We condemn such talk. When a boy refers to a girl as ‘it’ rather than ‘she’, we tell him how disrespectful he’s being. When boys refer to girls, not in terms of their personalities, but in terms of their bodies, especially their sexual bodies, we say how wrong that is. How wrong, how disrespectful, how rude. The boys walk off, bristling with hostility.

The fact is that many boys don’t just objectify girls and women: they objectify everything. And they do it because they can’t bear to live with their subjective experience. It’s as if the possibility of having an internal life of their own, full of feelings and fears and doubts and private thoughts, is too much to bear. So all that internal, scary stuff gets projected out, re-created as something tangible, an object to be dismissed rather than a feeling to be experienced. This happens most obviously in bullying where one person’s anxiety about being small or weak, for example, is attributed to another person and attacked. He’s small and weak – not me!

Lenny’s life has certainly been tough. He’s experienced more than his fair share of shame and hurt. Attachments have been ripped apart. Promises have been made and repeatedly broken. He can’t bear the feelings he’s left with, so acts them out at other people’s expense. As a result, he’s forever in trouble with school and with the police. 

Lenny can’t talk about any of this. Whenever I ask about something personal, whenever I ask how he’s feeling, he can’t say. He looks away, ashamed and angry, frustrated, not knowing where to begin. When we talk about his favourite football team, however, he comes alive. He knows everything about the players. He also knows all about the opponents, tactics, scores and scorers. He describes his team’s ups and downs, hopes and fears, the good and bad players and their performances. We speculate a lot about what the manager (the parent-figure) might be feeling, thinking, planning. Lenny’s team becomes an objectification of everything that he himself would be feeling and thinking if he ever allowed himself to feel and think anything. We can talk about football, but when I ask how things have been at home, he can’t speak.
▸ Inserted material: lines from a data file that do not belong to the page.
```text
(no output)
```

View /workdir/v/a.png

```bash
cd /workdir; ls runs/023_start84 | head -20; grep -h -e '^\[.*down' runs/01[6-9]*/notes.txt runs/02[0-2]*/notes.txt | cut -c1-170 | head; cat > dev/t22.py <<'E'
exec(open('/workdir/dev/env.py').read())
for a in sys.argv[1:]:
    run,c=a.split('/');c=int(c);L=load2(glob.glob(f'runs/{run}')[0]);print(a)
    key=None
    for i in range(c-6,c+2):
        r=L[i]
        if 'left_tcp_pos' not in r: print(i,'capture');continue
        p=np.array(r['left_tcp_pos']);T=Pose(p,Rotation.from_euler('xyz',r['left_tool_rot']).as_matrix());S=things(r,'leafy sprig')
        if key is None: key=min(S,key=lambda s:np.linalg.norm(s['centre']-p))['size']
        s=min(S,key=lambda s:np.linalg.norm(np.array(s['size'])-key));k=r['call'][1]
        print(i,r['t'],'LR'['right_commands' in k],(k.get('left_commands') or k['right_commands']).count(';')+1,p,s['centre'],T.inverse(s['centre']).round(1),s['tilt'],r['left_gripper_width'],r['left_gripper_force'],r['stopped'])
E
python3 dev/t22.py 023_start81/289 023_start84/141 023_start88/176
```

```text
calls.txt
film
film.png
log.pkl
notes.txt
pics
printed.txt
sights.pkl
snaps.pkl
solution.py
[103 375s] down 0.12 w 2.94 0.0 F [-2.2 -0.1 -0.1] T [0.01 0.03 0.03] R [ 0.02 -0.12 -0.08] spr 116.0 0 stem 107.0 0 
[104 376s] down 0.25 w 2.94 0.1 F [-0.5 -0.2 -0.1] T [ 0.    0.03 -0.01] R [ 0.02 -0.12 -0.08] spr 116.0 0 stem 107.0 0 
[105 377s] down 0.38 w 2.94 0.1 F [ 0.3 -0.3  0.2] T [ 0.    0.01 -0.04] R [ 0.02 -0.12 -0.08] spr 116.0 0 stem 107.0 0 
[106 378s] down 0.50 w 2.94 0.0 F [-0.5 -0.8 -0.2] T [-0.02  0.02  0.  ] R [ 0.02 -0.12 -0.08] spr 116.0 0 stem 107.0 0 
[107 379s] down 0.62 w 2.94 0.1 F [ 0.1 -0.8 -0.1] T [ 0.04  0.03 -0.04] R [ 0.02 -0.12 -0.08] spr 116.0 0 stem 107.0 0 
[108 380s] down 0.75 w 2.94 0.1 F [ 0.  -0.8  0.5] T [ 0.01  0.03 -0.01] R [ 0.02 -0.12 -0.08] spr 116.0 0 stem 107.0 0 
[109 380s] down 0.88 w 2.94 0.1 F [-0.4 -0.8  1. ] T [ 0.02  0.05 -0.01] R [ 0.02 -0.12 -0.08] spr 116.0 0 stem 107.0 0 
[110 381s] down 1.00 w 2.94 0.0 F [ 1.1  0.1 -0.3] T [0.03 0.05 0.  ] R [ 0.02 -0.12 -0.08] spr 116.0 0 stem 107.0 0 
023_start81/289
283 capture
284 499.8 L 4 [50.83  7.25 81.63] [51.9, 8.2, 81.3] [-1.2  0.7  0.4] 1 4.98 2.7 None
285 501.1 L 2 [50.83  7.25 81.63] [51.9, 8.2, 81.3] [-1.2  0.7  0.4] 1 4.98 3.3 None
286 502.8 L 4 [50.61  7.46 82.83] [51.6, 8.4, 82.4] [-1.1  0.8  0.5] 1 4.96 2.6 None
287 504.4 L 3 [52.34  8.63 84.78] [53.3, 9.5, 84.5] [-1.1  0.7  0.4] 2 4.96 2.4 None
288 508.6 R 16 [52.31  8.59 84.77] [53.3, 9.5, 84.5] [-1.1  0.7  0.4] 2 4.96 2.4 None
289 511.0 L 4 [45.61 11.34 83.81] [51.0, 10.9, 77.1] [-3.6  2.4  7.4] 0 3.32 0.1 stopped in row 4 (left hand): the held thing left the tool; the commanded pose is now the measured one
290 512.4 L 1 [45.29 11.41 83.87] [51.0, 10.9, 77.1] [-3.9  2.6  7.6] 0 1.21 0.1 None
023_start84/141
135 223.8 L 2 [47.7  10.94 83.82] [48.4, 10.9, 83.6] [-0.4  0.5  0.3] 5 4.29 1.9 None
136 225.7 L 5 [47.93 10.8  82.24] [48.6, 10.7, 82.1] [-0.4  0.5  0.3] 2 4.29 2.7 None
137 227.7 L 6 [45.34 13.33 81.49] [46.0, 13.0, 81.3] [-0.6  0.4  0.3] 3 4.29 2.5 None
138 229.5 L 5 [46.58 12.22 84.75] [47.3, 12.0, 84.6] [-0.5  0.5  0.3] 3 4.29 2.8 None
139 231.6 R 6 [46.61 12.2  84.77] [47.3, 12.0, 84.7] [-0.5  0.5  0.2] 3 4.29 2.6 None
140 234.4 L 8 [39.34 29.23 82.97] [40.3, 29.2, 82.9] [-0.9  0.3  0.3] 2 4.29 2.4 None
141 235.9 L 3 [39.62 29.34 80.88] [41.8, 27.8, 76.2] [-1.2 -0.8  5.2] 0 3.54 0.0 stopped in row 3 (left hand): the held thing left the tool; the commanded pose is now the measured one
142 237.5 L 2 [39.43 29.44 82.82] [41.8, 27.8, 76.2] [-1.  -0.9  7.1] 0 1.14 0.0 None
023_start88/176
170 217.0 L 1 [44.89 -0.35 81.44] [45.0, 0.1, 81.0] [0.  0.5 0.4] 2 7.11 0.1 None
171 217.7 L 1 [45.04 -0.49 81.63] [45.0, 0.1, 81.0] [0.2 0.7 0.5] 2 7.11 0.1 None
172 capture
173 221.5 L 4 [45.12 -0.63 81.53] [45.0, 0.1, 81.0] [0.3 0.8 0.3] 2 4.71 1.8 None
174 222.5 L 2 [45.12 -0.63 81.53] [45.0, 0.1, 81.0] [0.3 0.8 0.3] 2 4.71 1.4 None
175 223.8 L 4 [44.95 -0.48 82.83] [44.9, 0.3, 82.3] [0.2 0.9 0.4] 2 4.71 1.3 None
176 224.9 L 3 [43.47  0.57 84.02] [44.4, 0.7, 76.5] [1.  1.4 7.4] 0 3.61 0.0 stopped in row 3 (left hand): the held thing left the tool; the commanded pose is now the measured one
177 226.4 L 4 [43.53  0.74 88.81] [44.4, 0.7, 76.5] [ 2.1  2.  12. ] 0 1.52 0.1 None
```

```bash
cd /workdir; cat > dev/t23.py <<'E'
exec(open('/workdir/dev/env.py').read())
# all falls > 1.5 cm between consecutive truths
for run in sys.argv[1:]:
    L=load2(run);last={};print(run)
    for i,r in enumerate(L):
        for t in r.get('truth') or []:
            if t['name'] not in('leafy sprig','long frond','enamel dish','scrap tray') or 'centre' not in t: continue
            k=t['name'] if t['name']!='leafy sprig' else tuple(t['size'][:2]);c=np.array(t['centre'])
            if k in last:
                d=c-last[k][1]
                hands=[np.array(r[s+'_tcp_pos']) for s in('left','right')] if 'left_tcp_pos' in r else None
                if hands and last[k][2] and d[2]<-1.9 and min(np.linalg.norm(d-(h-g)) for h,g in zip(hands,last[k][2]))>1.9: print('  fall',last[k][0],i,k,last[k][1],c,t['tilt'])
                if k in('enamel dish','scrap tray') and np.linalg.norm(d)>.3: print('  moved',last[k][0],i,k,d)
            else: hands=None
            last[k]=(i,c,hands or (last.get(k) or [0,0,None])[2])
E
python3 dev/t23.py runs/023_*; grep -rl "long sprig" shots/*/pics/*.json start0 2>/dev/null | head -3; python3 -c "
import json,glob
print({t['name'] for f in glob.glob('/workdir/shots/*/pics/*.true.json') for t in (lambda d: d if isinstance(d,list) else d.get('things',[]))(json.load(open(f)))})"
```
Boys (and men) objectify girls (and women) because they can’t bear to feel their own fear, their own longing for intimacy, their own vulnerability and need for tenderness. They can relate to and control an object in ways they can’t relate to or control a feeling or a fear.

Of course we disapprove of their behaviour. We disapprove of the offensive language, the sexualisation of relationships and the treatment of girls as commodities. But we don’t always stop to think about where the behaviour is coming from. Why do boys behave in this way?

They do it because it’s the only thing they know to do when no one has ever supported them in experiencing themselves subjectively. How often do we ask small boys what they’re feeling? Rather, we ask them what they’ve been doing. How often do we ask them about their fears and sadnesses and longings? Instead, we praise their bravery, their energy, their physicality. So of course boys end up objectifying relationships and people when they themselves have been objectified from an early age.